そのとき私の心臓、というか身体の中心に電気が走った(絶対)。
擬音をつけるならビリビリドキューン。

それからというもの、寝ても覚めても仁王が頭を占めていて、積極的に話しかけたりアプローチを必死にした。

でも仁王は全く私のことを何とも思っていないようで、寧ろ嫌がられているように思う。


「ねえ、仁王。あんたはどんだけ私のこと嫌いなの、」


ぷい、とそっぽを向かれ悲しくなって、思わず自分が傷つくことが分かりきっている質問をしてしまった。

聞いたあとで後悔していると


「嫌い?‥そがいなこと、言うとらんぜよ」


予想外の返答だった。
周りはざわりとこちらに注目し仁王はまたふいと向こうを向いてしまった。
全てが、私を傷つけるには充分で、


「‥む、無関心、てことですか。嫌いにも、なってくれないんだ‥」


じわり、と溢れる涙を必死に堪えて教室を出ようと仁王に背を向けると、肘辺りを誰かに掴まれた。

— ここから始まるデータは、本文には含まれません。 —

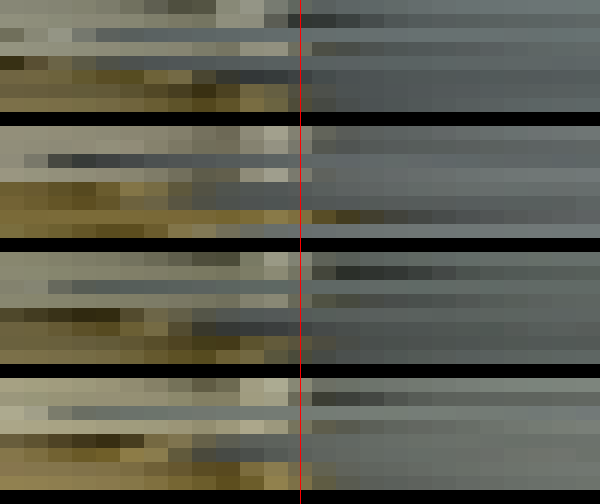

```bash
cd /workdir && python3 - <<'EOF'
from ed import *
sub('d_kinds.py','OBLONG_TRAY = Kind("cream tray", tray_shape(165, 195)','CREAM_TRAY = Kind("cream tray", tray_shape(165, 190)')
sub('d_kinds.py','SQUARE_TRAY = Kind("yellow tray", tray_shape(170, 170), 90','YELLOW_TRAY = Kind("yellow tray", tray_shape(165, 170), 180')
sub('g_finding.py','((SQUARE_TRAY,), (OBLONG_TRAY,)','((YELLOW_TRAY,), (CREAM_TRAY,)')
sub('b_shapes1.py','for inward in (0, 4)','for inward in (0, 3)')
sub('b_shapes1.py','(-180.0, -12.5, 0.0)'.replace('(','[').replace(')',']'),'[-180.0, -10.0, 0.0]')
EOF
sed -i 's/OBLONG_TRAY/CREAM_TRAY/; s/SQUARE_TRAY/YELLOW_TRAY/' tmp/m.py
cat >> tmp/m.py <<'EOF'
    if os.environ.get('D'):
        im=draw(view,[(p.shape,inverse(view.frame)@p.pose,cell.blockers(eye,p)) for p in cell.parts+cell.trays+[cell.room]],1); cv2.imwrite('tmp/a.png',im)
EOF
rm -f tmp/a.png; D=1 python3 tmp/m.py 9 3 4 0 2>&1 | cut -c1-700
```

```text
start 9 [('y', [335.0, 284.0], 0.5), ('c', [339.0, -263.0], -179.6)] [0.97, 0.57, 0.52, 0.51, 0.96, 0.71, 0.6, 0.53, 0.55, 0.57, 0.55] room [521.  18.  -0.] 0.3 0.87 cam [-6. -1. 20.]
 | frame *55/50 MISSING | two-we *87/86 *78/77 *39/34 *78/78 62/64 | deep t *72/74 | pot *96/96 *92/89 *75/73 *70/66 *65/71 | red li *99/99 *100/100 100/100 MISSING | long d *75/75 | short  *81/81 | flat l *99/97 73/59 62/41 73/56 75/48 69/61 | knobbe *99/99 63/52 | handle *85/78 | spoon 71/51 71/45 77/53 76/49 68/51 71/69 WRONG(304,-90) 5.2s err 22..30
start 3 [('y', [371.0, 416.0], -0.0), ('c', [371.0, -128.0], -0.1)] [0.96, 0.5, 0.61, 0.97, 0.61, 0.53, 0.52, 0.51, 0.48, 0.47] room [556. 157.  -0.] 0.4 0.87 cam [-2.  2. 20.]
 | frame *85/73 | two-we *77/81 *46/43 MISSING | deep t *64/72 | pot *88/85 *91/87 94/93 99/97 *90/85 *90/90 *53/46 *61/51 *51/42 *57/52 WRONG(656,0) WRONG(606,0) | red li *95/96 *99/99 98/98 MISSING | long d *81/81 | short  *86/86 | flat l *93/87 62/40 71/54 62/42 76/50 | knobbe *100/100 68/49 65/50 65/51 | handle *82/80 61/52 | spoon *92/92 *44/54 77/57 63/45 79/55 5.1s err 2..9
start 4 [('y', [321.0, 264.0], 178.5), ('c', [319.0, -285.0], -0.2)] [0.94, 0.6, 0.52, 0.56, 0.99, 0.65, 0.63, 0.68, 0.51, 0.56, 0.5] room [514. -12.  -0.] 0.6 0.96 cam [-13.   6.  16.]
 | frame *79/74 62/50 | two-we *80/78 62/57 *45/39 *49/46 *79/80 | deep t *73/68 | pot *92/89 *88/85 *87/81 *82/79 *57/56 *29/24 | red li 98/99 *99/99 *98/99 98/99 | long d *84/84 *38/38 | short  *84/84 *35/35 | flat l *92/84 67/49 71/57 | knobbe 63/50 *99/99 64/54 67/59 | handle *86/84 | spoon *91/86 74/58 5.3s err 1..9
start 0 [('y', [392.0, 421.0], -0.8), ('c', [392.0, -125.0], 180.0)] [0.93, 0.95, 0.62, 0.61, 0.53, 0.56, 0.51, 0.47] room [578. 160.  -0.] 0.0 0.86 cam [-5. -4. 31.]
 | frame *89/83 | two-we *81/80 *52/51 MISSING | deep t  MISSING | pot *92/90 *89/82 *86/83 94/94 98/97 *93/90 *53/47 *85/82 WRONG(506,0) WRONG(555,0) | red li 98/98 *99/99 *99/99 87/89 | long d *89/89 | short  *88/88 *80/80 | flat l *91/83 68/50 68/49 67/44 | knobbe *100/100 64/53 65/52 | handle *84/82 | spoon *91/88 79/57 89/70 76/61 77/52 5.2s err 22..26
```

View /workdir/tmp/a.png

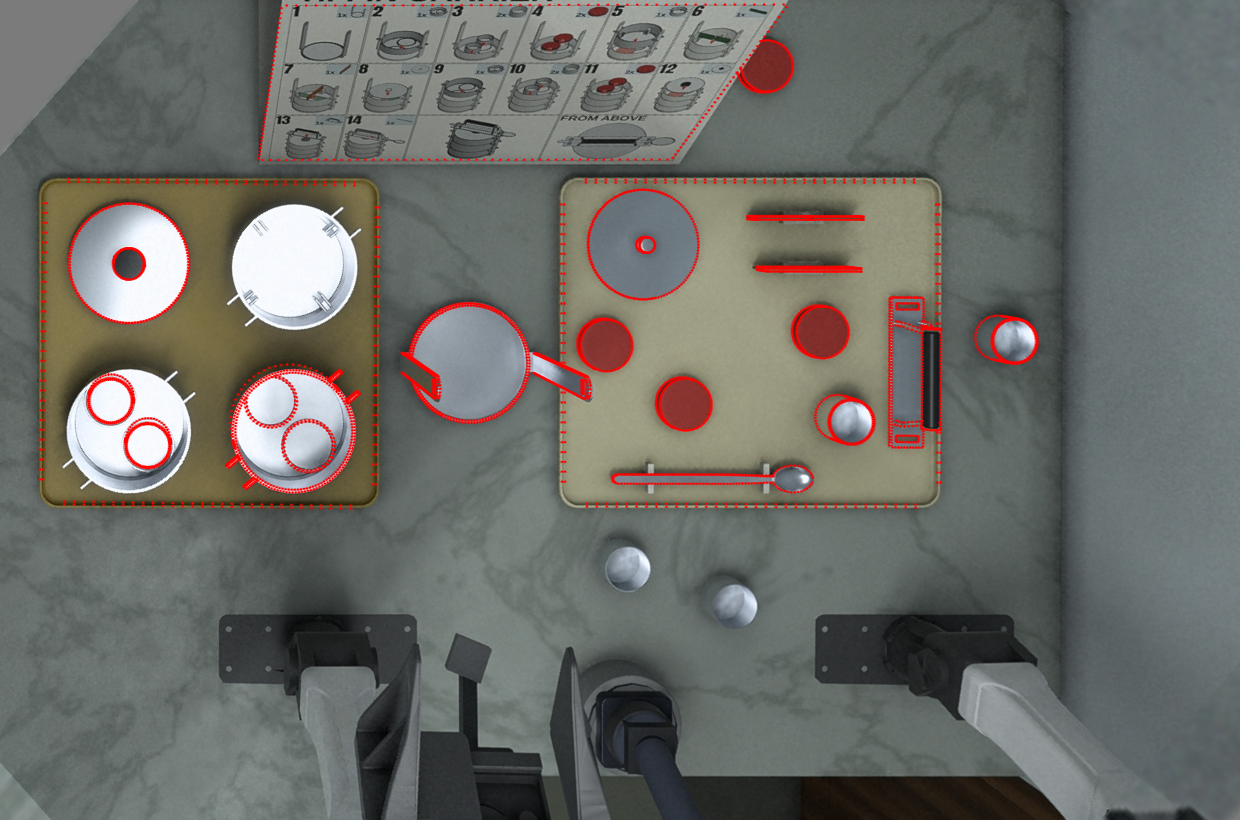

私の後ろには席に着いている仁王しかいなくて必然的に掴んでいるのはそいつで間違いない。
なんで…


「‥‥待ちんしゃい、」


「は、離してちょろ毛!」


「ちょろ‥、」


周りがぶふっ、と吹いたのなんか気にしてられない。
必死に涙を堪えようと唸っていると(威嚇でもある)


「…無関心でもなか。















‥‥好きじゃ‥、暁」


しん、と静まり返る教室。
脳が何度も何度もリピートする。
好き?好き。誰が、何を。私?仁王が、私を‥?


「‥う、ぅぅ‥っ」


本格的に溢れだした涙を拭う余裕もなくいつの間にか席を立っていた仁王を見上げる。

今日だけで何度予想を裏切る気なのか
いつも無表情な仁王の顔は真っ赤で、夢でもいいと思える程に幸せな気持ちになった。


(あなたの胸にダイブ!!)


((ぅお、!)(っねえ、いつから!?)(え‥)(ねえ‥?)(ぅ゙‥入学、した日から)(((二年間も!?)))(入学‥もしかして、あの方言の男の子!?)(気付くの遅いナリ‥))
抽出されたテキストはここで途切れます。